Reputation: 108
Good evening,
I'm trying to get better at list comprehension since I discovered this fantastic form of coding a few days ago. Currently I'm trying to do a list comprehension with multiple if statements. This is the code I'm trying to rewrite (for your understanding)
for i in range(len(keys)):
key = keys[i]
if key == 1:
newAns = [1, 0, 0, 0]
answers.append(newAns)
elif key == 2:
newAns = [0, 1, 0, 0]
answers.append(newAns)
elif key == 3:
newAns = [0, 0, 1, 0]
answers.append(newAns)
else:
newAns = [0, 0, 0, 1]
answers.append(newAns)
And this is what i have done so far
answers = [i for i in keys]:
[answers.append([1, 0, 0, 0]) if i == 1]
[answers.append([0, 1, 0, 0]) if i == 2]
[answers.append([0, 0, 1, 0]) if i == 3]
[answers.append([0, 0, 0, 1]) if i == 1]
The list contains values of ints and i would like to convert them to vectors depending on what value the key has.
I'm a bit stuck and would appreciate some guidance in how to approach this task.

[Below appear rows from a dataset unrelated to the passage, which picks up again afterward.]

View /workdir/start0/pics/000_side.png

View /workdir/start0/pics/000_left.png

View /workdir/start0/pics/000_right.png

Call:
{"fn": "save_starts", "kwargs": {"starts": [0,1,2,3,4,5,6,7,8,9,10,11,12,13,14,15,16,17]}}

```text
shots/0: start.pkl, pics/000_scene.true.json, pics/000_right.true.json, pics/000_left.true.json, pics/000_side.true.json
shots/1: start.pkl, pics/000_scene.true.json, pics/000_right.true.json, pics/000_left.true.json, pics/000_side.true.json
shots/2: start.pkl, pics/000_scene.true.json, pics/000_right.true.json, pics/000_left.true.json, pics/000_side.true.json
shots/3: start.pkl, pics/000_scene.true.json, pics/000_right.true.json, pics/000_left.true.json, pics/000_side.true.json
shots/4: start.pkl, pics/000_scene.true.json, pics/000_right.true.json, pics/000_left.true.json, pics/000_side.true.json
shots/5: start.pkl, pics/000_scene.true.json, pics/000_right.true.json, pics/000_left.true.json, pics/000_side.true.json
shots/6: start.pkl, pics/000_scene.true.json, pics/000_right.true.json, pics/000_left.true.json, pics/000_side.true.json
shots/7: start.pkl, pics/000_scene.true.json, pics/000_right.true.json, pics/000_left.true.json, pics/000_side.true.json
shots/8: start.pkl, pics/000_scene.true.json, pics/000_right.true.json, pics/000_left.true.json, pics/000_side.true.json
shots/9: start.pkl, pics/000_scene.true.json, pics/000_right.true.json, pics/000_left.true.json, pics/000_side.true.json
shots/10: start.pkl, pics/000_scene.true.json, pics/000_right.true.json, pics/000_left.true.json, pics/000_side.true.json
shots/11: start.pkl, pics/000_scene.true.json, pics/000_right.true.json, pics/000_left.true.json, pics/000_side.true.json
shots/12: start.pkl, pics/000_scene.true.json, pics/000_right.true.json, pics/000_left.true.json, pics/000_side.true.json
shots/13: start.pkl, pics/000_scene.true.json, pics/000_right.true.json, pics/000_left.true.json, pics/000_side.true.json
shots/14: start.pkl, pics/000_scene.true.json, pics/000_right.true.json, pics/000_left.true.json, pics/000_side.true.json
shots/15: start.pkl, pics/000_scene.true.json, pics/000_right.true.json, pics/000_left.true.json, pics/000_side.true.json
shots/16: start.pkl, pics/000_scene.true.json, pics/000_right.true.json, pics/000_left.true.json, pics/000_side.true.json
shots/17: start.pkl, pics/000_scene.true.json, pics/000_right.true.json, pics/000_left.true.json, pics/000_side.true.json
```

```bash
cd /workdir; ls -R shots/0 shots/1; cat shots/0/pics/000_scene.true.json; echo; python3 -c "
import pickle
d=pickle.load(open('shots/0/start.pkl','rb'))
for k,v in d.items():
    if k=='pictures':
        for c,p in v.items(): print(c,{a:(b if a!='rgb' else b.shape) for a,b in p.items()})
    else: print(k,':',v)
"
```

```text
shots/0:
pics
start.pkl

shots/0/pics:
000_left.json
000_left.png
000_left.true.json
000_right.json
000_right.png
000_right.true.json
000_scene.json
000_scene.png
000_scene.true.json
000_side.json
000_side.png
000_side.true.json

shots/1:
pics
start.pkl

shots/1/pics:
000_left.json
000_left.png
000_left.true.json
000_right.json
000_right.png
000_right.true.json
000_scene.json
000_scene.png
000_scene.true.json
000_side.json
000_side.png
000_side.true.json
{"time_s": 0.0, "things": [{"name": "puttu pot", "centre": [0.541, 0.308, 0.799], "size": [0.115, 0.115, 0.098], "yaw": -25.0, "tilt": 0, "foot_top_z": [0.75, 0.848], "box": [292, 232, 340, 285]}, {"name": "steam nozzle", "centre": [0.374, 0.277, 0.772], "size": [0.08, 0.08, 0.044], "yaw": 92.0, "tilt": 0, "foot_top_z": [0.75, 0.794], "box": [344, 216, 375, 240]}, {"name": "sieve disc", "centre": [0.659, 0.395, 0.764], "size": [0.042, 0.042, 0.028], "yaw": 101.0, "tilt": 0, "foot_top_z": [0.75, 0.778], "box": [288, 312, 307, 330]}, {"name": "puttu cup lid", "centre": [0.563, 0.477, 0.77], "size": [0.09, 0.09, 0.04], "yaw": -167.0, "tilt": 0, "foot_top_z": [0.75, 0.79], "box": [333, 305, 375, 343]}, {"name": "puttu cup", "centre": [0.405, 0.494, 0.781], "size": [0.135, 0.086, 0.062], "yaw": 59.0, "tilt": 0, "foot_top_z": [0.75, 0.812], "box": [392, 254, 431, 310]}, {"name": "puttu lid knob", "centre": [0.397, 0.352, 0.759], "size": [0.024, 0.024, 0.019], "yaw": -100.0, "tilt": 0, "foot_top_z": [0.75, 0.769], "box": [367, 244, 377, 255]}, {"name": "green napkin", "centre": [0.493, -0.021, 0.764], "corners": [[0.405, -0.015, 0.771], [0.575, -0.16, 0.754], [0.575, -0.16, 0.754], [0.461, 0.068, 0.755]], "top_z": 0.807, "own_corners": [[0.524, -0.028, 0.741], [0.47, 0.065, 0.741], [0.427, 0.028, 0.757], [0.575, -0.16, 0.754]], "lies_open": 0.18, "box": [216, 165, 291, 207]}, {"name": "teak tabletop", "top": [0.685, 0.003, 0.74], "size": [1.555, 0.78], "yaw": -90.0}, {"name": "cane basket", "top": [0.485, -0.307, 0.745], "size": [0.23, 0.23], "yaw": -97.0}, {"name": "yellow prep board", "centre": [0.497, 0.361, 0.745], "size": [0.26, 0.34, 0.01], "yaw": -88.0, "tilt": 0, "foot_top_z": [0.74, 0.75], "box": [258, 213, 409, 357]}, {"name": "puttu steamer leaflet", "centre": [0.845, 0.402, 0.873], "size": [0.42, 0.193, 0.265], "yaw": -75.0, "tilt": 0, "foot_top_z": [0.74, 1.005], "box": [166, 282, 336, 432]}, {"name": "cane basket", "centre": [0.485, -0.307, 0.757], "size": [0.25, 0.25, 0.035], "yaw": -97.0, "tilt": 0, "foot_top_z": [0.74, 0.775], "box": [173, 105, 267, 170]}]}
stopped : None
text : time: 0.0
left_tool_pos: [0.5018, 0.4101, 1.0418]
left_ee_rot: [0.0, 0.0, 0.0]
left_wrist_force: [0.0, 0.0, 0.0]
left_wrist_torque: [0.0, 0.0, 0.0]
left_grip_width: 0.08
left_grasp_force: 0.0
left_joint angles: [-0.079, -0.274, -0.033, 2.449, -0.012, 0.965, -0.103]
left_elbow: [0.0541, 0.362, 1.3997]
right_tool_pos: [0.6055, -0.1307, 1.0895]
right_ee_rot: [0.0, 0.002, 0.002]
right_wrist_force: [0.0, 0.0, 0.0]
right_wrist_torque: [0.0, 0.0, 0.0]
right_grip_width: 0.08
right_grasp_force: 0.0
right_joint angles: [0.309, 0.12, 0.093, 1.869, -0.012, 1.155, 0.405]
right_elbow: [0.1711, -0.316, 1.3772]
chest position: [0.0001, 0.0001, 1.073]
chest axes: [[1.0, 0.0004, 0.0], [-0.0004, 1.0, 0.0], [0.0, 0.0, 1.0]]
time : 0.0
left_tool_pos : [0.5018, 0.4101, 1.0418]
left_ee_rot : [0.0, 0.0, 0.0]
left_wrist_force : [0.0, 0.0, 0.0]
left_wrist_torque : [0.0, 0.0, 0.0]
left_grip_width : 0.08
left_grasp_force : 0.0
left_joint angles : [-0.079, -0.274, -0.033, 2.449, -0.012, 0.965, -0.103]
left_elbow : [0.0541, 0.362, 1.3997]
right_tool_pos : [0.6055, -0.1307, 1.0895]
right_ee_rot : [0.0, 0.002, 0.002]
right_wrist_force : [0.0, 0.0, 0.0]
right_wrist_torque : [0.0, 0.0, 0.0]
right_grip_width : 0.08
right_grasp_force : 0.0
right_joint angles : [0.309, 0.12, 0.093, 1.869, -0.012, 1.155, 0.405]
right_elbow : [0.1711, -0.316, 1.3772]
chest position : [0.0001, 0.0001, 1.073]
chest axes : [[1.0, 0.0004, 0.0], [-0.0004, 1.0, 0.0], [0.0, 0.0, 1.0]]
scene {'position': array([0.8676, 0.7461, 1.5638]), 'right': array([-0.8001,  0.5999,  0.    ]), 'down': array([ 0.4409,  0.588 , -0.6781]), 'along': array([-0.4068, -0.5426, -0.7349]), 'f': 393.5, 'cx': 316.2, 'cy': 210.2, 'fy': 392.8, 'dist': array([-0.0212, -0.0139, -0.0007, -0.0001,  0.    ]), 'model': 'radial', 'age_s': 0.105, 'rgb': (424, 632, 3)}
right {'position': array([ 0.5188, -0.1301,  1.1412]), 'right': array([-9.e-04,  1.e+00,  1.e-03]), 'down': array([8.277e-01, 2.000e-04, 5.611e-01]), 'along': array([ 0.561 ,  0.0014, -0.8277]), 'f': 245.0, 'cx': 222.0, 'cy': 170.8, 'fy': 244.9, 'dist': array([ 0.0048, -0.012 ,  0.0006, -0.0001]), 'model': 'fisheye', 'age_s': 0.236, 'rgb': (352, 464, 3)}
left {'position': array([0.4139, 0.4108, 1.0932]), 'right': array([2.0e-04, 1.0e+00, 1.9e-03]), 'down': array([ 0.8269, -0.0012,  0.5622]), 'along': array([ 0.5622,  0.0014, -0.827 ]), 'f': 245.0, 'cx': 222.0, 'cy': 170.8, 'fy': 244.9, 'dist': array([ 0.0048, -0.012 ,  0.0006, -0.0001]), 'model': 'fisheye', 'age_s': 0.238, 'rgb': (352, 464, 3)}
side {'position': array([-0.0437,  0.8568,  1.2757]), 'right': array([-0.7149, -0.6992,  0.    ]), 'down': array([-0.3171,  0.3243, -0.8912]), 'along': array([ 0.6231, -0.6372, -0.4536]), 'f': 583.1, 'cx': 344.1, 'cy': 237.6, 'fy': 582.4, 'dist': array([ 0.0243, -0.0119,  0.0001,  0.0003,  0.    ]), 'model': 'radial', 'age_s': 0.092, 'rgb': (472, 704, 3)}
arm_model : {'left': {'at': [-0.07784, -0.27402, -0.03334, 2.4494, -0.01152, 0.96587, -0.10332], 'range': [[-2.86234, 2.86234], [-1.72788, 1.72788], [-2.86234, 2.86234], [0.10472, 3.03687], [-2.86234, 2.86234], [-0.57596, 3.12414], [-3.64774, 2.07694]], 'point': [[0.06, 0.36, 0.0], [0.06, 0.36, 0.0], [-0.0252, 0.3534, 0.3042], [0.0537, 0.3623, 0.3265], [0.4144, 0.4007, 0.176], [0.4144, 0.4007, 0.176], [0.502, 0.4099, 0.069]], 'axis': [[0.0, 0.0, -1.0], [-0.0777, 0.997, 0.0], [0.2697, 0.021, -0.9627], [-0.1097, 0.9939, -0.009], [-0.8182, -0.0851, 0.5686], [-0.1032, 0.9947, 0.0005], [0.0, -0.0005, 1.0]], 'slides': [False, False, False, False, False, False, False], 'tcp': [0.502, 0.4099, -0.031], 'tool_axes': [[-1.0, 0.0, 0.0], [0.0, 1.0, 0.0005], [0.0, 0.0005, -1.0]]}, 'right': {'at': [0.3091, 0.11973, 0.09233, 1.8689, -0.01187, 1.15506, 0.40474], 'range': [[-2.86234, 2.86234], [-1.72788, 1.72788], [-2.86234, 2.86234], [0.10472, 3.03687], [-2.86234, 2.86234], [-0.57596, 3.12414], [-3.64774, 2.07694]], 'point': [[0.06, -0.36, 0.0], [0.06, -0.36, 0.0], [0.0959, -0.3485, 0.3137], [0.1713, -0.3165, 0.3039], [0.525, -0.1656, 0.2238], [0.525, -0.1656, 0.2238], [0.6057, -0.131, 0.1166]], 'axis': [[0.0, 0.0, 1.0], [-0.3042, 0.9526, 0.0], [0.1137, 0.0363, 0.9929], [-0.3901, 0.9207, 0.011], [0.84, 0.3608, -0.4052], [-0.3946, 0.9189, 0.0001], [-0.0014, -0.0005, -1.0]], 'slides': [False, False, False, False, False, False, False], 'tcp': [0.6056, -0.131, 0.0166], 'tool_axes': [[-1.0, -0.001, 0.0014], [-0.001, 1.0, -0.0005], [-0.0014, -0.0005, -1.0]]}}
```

Thank you.
Upvotes: 2
Views: 727
Reputation: 71560
Additional to @UltrInstinct's answer, do get
to make no if statements:
answer_map = {1: [1, 0, 0, 0], 2: [0, 1, 0, 0], 3: ...}
answers = [answer_map,get(x,[0, 0, 0, 1]) for x in keys]
Now:
print(answers)
Would output the desired output.
Upvotes: 3
Reputation: 3765
As a fan of comprehensions your can use a nested comprehension one liner if
[ [ 1 if i == min(k, 4) else 0 for i in range(1, 5)] for k in keys]
A two-liner with a dictionary
answer_dict = {1: [1, 0, 0, 0],
2: [0, 1, 0, 0] ...}
would be a bit more efficient. Just for fun you can construct the dictionary using a nested dictionary comprehension, even though it does not be worth the efort it if you have just four answers.
answer_dict = { k: [ 1 if i == k else 0
for i in range(1, 5) for k in range(1, 5)]
}
[answer_dict[min(4, k)] for k in keys]
Instead of dictionary you can also use a list
answers = [ [ 1 if i == k else 0
for i in range(1, 5) for k in range(0, 5)]]
[answers[min(4, k)] for k in keys]
Upvotes: 0
Reputation: 44434
How about we put all the key
and newAns
in a dict
and use them in your list comprehension?
answer_map = {1: [1, 0, 0, 0], 2: [0, 1, 0, 0], 3: ...}
answers = [answer_map[x] if x in answer_map else [0, 0, 0, 1] for x in keys]
Update:
I totally forgot about dict.get(key, default)
(Thanks, @U9-Forward!). You could also say:
[answer_map.get(x, [0, 0, 0, 1]) for x in keys]
Upvotes: 4
Reputation: 95873
You could use nested ternary expressions if you want an absurd one-liner.
In [4]: keys = [2, 1, 1, 3, 0, 2]
In [5]: result = [
...: [1,0,0,0] if key == 1 else
...: [0,1,0,0] if key == 2 else
...: [0,0,1,0] if key == 3 else
...: [0,0,0,1]
...: for key in keys
...: ]
In [6]: result
Out[6]:
[[0, 1, 0, 0],
[1, 0, 0, 0],
[1, 0, 0, 0],
[0, 0, 1, 0],
[0, 0, 0, 1],
[0, 1, 0, 0]]
However, it is better to wrap your logic in a function and call that function in the list comprehension:
In [7]: def f(key):
...: if key == 1:
...: result = [1, 0, 0, 0]
...: elif key == 2:
...: result = [0, 1, 0, 0]
...: elif key == 3:
...: result = [0, 0, 1, 0]
...: else:
...: result = [0, 0, 0, 1]
...: return result
...:
In [8]: [f(key) for key in keys]
Out[8]:
[[0, 1, 0, 0],
[1, 0, 0, 0],
[1, 0, 0, 0],
[0, 0, 1, 0],
[0, 0, 0, 1],
[0, 1, 0, 0]]
In this case, a dict
works very nicely as well, as demonstrated in other answers. In general, don't try to cram a bunch of things into a single list-comprehension.